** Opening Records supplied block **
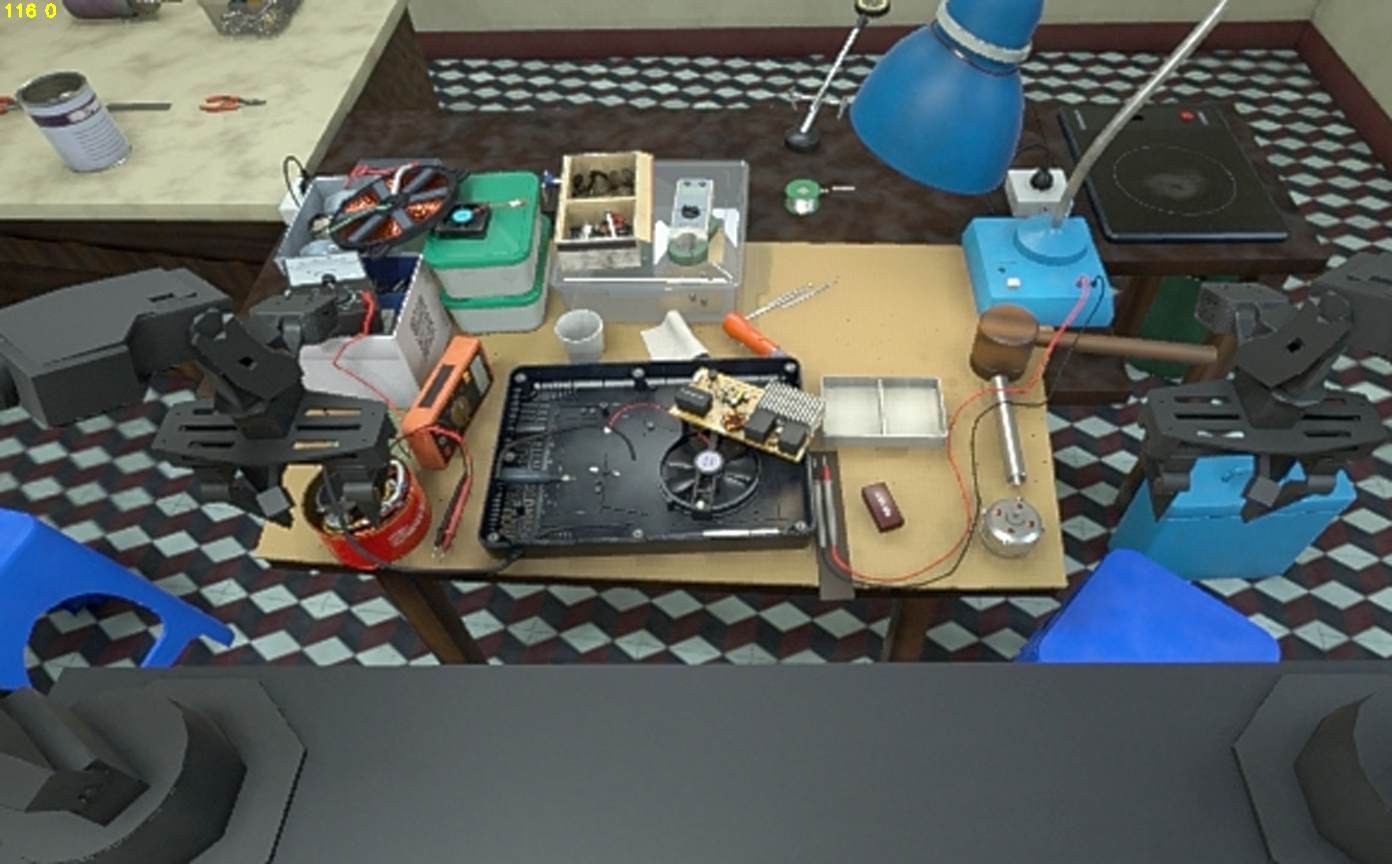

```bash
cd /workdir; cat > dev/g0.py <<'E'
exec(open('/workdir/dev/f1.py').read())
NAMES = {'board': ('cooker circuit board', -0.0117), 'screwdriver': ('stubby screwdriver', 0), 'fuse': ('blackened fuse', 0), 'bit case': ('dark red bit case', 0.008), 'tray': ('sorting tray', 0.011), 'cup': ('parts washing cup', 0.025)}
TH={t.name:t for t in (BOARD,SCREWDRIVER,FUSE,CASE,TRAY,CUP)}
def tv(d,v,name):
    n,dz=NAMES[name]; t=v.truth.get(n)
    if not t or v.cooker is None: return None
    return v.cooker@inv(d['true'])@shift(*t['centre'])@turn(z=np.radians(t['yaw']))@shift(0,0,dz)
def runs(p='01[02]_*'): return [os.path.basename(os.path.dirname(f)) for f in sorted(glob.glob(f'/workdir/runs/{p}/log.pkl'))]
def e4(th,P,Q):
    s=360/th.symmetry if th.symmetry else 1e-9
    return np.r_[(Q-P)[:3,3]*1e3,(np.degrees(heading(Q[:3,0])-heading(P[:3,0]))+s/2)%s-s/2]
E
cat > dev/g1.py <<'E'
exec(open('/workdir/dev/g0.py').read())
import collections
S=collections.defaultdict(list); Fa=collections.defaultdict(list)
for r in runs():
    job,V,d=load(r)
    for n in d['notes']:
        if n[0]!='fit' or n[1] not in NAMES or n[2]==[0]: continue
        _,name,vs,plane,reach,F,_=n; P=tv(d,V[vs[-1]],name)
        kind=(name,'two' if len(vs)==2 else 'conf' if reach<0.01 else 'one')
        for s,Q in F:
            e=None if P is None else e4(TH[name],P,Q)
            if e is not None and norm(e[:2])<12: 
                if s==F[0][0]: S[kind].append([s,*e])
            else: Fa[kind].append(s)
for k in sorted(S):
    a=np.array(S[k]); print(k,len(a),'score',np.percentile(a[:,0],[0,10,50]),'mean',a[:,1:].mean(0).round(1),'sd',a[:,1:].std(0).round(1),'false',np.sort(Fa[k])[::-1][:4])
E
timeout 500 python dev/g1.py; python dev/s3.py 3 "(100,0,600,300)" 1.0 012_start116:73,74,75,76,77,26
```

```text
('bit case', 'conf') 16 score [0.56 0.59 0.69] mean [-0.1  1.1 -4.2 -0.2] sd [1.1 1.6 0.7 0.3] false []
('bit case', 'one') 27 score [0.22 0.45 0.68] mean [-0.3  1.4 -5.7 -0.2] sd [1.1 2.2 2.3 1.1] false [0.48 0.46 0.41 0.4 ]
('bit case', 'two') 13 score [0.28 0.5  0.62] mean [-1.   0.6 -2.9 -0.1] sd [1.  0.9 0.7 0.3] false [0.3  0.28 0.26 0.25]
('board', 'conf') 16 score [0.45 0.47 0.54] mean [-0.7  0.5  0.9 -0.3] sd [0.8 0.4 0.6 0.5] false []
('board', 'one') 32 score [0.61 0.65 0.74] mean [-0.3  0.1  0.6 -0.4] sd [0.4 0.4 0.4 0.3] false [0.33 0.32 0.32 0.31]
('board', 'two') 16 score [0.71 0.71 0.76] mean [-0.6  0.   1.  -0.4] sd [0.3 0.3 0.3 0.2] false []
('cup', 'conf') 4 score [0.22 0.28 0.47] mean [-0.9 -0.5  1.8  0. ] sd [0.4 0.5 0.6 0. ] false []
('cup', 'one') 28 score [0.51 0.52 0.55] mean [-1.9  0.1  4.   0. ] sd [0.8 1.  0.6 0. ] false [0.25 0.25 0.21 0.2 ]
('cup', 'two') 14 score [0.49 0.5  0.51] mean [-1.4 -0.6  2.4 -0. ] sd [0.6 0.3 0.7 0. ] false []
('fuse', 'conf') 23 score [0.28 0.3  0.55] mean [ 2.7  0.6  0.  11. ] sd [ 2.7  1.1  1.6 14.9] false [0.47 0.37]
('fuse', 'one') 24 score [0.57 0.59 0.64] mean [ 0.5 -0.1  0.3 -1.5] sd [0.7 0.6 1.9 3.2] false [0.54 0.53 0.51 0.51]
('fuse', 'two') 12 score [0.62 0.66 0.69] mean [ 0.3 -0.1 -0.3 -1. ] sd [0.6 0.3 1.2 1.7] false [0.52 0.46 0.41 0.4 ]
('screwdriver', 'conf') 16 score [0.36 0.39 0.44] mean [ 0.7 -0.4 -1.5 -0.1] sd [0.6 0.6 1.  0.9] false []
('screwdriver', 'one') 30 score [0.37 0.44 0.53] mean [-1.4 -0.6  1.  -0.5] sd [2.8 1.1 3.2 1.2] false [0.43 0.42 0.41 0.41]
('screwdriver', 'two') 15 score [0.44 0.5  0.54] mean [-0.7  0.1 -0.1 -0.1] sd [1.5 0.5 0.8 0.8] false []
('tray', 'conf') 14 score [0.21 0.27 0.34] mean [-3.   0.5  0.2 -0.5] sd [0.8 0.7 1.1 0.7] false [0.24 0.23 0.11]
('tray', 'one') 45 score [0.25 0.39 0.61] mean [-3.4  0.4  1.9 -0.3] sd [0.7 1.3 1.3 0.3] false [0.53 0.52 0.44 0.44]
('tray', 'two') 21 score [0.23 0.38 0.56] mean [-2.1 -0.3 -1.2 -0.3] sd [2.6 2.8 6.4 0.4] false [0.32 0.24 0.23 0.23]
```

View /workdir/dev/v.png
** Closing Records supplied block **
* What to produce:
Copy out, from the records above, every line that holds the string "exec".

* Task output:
exec(open('/workdir/dev/f1.py').read())
exec(open('/workdir/dev/g0.py').read())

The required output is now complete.